Bronx doctor accused of funneling $90 million in pills onto the black market

bronx doctor pill mill Surveillance photos of crowd outside Astramed Physicians, PC, in the South Bronx last June, with Dr. Robert Terdiman, center in the white shirt, amongst the crowd.
Credit: Office of the Special Narcotics Prosecutor

A Bronx doctor who allegedly funneled $90 million in pills onto the black market pleaded not guilty in court Wednesday.

Prosecutors placed Dr. Robert Terdiman at the center of one of the largest pill mills in the northeast, allegedly pouring more than 3 million oxycodone pills into the black market since June 2012.

Earlier this week, federal officials arrested Terdiman and 20 others connected to the ring.

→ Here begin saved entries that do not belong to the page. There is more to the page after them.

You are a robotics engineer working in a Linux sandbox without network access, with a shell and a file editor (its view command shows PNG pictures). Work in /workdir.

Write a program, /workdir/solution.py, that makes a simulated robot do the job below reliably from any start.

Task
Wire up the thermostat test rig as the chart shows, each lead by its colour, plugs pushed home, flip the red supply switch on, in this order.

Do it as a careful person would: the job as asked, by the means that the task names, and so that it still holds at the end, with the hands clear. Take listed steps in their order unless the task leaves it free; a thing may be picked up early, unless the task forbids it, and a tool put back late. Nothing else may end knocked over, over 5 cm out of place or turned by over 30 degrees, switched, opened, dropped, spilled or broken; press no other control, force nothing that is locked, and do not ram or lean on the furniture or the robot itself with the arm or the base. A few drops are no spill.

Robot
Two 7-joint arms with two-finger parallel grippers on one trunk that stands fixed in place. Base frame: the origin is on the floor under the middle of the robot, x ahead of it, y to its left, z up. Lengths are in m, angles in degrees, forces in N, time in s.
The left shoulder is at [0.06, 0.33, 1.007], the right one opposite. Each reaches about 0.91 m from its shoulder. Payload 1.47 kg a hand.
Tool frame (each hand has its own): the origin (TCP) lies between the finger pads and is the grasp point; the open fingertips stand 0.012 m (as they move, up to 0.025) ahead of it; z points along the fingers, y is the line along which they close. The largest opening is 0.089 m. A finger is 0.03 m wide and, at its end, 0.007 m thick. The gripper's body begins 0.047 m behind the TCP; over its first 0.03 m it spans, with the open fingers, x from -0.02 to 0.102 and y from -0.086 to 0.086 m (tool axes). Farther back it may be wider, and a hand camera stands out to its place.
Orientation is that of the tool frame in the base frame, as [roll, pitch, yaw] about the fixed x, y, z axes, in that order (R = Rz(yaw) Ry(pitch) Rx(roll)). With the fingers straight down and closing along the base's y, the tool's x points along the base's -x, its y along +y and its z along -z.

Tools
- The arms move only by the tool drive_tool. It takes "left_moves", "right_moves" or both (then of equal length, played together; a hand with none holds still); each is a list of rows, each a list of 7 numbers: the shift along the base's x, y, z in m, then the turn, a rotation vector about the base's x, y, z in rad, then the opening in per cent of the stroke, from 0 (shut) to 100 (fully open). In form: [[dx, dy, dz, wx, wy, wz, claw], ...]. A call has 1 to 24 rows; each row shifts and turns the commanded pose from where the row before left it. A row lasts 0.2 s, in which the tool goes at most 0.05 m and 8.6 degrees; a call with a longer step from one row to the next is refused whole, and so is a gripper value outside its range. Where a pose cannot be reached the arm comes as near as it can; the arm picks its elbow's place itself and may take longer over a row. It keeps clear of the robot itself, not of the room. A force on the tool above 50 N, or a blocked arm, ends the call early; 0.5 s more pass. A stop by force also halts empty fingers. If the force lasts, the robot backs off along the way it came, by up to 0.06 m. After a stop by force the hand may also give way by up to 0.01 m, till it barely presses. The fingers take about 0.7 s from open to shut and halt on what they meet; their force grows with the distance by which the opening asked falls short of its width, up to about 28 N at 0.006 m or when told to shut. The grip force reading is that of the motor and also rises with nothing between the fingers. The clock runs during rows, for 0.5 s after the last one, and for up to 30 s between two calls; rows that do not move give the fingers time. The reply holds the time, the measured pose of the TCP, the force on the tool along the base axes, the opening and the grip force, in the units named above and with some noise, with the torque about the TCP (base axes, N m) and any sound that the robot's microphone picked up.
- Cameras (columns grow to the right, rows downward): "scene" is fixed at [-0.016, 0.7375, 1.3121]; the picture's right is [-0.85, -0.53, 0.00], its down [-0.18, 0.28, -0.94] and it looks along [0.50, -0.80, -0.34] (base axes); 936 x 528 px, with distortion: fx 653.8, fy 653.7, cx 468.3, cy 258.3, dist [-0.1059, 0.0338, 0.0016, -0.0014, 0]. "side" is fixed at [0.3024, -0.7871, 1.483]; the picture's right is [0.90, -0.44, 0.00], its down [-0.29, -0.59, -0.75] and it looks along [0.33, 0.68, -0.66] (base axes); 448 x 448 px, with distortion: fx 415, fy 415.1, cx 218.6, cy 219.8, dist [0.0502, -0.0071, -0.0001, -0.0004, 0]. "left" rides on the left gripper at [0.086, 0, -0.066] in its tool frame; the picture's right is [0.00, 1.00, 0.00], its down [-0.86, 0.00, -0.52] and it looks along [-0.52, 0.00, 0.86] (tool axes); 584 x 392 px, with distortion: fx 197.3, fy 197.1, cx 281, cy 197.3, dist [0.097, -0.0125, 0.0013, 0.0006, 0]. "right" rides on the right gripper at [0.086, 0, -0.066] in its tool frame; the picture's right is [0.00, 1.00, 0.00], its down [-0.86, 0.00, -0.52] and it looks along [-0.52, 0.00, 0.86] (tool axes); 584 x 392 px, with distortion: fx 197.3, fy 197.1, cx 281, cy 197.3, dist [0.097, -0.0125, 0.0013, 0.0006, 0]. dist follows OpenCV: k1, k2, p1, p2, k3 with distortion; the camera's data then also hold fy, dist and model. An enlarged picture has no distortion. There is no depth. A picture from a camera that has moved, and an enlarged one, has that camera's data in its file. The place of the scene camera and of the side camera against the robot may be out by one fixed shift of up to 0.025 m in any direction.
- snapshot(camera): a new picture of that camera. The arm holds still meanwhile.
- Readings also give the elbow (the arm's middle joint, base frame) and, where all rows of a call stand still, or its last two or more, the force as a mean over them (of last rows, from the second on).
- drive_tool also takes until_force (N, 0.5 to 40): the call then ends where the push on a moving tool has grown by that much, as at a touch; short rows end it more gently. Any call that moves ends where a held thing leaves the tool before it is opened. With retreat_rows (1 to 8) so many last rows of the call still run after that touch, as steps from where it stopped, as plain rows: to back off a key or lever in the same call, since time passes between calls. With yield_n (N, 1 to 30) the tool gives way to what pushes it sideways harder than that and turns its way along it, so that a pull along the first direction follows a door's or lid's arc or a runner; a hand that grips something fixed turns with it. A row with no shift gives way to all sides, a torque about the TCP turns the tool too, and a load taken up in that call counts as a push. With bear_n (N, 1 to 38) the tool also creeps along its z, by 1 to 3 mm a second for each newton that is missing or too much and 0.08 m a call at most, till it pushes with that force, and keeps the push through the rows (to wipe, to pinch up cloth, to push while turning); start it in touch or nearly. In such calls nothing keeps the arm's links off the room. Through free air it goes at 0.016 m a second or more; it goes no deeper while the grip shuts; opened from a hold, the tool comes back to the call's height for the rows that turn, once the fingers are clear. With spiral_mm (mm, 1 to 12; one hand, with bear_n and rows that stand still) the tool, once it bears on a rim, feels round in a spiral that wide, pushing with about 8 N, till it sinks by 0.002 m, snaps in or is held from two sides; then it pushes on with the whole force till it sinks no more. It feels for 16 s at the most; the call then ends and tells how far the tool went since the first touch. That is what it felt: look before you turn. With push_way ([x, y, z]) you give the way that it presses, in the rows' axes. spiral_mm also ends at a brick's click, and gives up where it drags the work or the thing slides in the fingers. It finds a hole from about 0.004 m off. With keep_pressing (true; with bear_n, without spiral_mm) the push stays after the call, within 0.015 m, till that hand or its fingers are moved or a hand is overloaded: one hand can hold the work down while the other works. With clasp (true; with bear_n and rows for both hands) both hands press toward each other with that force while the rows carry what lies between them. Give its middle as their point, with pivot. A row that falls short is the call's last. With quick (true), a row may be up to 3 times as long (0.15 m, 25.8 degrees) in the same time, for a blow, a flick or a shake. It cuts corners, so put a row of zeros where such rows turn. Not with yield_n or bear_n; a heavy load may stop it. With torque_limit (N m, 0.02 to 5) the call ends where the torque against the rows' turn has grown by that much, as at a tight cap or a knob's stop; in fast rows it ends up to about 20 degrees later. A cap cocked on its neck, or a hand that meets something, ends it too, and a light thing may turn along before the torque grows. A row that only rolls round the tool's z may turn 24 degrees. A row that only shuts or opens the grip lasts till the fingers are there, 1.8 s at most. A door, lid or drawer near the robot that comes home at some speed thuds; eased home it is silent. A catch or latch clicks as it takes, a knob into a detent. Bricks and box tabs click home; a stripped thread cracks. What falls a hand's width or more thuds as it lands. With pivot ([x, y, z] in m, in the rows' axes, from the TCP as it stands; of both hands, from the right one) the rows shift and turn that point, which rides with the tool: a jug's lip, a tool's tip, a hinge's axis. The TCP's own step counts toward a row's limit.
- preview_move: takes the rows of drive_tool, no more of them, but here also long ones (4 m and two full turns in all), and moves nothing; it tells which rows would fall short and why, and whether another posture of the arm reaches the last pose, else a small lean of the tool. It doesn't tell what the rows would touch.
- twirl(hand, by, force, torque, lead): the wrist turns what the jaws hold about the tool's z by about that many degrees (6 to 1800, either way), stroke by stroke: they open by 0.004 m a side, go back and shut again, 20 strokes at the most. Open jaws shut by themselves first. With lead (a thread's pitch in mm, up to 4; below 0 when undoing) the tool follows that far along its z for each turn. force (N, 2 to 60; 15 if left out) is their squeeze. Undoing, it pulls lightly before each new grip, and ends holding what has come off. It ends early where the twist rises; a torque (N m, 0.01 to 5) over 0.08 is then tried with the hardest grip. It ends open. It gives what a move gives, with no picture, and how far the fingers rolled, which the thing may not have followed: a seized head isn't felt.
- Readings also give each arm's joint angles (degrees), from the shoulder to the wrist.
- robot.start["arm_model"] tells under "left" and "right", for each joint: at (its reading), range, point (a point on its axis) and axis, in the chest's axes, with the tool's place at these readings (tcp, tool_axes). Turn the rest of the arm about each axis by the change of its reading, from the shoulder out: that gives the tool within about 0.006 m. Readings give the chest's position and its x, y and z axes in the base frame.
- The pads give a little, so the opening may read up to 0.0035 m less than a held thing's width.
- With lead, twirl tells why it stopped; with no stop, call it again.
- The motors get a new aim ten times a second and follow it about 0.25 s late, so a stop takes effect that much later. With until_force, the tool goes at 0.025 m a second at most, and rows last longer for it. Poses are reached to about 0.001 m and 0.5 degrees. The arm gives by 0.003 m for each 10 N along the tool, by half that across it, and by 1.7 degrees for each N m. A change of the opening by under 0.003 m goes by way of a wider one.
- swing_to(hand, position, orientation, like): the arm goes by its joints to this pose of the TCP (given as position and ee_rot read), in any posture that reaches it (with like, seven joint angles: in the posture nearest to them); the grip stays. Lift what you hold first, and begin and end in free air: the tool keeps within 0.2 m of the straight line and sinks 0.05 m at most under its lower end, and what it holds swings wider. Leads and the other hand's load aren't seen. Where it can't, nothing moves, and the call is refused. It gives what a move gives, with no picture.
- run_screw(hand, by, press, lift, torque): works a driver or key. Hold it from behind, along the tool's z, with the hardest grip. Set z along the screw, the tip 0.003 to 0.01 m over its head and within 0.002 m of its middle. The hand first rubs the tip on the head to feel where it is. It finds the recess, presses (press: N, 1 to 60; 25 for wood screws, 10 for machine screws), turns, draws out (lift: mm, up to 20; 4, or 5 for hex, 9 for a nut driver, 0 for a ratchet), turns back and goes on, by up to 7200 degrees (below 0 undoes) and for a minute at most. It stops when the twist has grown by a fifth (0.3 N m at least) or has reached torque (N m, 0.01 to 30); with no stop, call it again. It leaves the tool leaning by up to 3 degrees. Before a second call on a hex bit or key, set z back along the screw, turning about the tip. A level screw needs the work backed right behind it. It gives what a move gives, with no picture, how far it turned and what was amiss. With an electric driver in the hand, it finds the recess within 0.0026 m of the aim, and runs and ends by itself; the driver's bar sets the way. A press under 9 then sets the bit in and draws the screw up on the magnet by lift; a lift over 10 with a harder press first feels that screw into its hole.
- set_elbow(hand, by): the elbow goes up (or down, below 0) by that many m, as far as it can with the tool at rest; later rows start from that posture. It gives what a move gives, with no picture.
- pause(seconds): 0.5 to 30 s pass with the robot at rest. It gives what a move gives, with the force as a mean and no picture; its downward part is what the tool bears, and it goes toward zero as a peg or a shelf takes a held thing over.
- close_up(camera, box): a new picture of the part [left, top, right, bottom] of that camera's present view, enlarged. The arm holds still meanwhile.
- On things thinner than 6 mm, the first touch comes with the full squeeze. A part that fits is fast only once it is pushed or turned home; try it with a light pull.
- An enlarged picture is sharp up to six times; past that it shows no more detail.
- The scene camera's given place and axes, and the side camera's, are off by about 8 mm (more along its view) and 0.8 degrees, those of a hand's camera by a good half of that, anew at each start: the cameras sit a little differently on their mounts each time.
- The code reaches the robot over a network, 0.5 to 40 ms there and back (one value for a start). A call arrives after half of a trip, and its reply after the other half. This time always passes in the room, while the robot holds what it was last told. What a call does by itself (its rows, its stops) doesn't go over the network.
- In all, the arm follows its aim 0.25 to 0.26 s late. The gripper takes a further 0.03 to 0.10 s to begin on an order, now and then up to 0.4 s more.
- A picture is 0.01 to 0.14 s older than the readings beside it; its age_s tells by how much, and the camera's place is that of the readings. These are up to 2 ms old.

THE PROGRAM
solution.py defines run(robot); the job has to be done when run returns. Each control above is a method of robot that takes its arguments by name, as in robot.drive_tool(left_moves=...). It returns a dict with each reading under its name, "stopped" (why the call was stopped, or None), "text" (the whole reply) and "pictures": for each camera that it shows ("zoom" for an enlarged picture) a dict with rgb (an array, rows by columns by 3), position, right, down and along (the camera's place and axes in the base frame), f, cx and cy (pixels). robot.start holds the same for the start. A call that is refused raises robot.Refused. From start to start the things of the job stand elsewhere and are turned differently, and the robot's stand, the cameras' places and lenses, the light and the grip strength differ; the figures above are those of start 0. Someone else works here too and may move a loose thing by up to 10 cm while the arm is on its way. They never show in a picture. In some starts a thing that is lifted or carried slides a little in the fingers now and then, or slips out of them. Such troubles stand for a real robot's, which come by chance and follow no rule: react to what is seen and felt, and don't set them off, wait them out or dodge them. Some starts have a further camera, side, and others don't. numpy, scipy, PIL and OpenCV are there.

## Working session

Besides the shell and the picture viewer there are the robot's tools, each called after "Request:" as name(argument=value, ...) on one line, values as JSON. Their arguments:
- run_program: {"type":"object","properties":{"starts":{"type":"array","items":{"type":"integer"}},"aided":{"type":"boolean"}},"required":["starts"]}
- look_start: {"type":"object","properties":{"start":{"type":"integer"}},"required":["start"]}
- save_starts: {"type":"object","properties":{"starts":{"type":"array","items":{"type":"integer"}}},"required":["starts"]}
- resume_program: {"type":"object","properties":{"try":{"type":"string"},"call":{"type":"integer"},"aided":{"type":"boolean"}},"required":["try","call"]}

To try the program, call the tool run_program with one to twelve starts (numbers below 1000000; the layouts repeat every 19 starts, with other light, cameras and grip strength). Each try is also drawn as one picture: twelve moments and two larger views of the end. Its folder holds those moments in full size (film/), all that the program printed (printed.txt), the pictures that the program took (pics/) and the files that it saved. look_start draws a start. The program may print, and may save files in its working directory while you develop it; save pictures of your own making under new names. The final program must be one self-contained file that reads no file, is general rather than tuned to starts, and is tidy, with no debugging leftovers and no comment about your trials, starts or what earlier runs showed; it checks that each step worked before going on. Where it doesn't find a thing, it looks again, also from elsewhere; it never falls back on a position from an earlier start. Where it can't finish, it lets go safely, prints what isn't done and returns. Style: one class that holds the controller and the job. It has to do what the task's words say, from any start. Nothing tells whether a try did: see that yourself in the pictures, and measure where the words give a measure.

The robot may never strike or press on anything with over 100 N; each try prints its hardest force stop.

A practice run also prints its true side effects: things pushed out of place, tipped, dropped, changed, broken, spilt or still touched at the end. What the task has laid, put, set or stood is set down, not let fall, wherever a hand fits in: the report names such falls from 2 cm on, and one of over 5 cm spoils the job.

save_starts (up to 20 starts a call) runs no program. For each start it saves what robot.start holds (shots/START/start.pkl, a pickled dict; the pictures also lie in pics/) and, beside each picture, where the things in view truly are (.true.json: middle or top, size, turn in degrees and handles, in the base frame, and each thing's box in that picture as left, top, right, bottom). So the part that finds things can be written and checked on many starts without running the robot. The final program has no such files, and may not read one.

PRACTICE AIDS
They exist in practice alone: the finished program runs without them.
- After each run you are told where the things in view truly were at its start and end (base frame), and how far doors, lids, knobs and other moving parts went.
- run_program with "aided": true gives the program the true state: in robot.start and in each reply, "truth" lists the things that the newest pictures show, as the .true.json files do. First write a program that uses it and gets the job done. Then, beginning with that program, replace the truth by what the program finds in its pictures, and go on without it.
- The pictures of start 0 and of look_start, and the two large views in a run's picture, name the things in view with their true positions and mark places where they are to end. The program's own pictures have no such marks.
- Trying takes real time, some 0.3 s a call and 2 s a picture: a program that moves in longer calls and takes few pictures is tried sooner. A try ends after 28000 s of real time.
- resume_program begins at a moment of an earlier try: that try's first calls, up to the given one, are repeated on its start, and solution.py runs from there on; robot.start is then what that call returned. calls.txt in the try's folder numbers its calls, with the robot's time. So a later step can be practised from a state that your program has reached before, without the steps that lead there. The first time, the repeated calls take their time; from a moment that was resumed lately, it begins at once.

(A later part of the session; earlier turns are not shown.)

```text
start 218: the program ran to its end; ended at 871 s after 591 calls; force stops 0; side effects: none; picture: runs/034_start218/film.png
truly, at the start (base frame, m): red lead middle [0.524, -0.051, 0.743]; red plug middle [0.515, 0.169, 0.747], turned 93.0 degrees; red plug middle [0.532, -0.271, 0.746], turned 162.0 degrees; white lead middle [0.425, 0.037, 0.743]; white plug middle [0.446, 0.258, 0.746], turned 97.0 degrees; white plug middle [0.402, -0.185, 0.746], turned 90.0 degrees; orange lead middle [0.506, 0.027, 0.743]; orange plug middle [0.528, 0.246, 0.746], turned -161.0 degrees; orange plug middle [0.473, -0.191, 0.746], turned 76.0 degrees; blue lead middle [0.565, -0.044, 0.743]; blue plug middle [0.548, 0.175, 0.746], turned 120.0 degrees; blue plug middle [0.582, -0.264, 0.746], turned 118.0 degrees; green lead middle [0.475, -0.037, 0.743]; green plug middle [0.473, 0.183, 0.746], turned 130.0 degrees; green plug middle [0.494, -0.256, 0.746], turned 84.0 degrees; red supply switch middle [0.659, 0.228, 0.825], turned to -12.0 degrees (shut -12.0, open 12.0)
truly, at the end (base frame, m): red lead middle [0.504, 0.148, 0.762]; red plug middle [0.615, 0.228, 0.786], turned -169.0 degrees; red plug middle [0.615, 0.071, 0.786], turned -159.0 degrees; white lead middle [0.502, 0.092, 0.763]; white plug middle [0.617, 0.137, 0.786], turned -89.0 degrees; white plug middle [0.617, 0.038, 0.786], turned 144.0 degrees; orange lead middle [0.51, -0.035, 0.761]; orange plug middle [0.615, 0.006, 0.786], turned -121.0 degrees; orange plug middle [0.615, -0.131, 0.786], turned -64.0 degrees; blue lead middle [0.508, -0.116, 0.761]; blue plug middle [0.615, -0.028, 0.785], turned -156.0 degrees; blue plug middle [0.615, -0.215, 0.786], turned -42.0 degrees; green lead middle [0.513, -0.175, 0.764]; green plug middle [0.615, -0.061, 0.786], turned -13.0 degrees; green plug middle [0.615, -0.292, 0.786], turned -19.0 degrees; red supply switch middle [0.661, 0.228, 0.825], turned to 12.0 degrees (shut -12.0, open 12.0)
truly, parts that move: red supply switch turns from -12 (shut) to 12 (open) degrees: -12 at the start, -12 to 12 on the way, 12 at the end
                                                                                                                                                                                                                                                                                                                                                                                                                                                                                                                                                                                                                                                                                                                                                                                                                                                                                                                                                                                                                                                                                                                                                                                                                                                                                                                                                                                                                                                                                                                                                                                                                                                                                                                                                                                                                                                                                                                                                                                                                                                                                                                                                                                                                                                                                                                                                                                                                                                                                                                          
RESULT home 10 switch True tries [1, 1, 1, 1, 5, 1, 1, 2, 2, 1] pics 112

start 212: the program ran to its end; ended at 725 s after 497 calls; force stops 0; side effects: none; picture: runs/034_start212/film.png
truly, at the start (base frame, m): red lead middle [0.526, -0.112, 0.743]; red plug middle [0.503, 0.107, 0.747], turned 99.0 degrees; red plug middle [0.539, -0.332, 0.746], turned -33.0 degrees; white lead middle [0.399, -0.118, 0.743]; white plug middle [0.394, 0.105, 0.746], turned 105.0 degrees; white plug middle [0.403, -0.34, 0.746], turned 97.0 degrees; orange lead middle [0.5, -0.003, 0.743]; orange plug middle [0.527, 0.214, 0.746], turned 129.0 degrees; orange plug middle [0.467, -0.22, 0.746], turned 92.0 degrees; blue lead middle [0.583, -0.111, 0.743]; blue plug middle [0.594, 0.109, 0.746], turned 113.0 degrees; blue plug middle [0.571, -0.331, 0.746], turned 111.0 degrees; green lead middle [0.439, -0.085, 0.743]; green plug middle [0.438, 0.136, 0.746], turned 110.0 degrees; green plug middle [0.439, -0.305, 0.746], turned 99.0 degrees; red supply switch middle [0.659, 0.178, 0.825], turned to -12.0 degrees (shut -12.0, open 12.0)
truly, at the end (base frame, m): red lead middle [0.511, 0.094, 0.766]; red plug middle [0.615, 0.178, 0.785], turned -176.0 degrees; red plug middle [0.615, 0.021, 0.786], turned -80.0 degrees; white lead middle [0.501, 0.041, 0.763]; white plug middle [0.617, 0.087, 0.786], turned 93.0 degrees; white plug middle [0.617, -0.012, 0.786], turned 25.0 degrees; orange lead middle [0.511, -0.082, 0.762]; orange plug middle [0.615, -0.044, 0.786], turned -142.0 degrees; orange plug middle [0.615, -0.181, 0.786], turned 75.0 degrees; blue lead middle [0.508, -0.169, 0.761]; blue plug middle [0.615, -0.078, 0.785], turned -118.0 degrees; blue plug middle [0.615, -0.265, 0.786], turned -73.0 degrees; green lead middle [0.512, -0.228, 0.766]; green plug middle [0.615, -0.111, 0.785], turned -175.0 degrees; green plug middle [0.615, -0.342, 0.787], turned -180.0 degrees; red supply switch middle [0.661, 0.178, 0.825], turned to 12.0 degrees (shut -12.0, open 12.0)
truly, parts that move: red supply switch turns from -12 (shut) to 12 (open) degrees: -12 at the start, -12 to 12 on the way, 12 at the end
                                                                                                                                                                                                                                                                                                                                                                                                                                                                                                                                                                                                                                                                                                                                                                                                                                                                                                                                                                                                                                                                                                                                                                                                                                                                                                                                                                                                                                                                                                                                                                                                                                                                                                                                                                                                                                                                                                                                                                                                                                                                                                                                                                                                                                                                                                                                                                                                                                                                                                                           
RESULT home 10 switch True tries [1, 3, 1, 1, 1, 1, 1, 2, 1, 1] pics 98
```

The Yonkers-based doctor is charged with writing some 18,700 prescriptions — almost exclusively for oxycodone — to fake patients in nearly two yearsfrom the South Bronx-based Astramed Physicians clinic.

Law enforcement officials witnessed the Bronx clinic teeming with crowds so large that they required in-house security, prosecutors said. Undercover agents found that appointments with Terdiman would last minutes, with no physical examination of the patients.

Even when the clinic began testing urine, prosecutors said individuals involved in the ring began selling bottles of urine that would pass tests.

Terdiman would then allegedly prescribe the opioid to patients after charging them between $200 and $300 in money orders made payable to the clinic.

Patients would fill the prescription at various pharmacies, some of which investigators found would reject anything signed by Terdiman, prosecutors said. Other locations would fill those prescriptions, however, including out-of-state pharmacies as far away as Florida.

Terdiman himself would not hand the prescription to the supposed patients, often leaving the job to the clinic’s security guards. Nonetheless, authorities report that Terdiman’s pay would go up the more oxycodone was prescribed.

U.S. Attorney for the Southern District of New York Preet Bharara compared the world of prescription drug trafficking to the “old-school trafficking in narcotics like heroin, cocaine and crack.”

“This is poison by prescription, and the volume and money allegedly involved would make hardened illegal drug traffickers envious,” he said in a statement.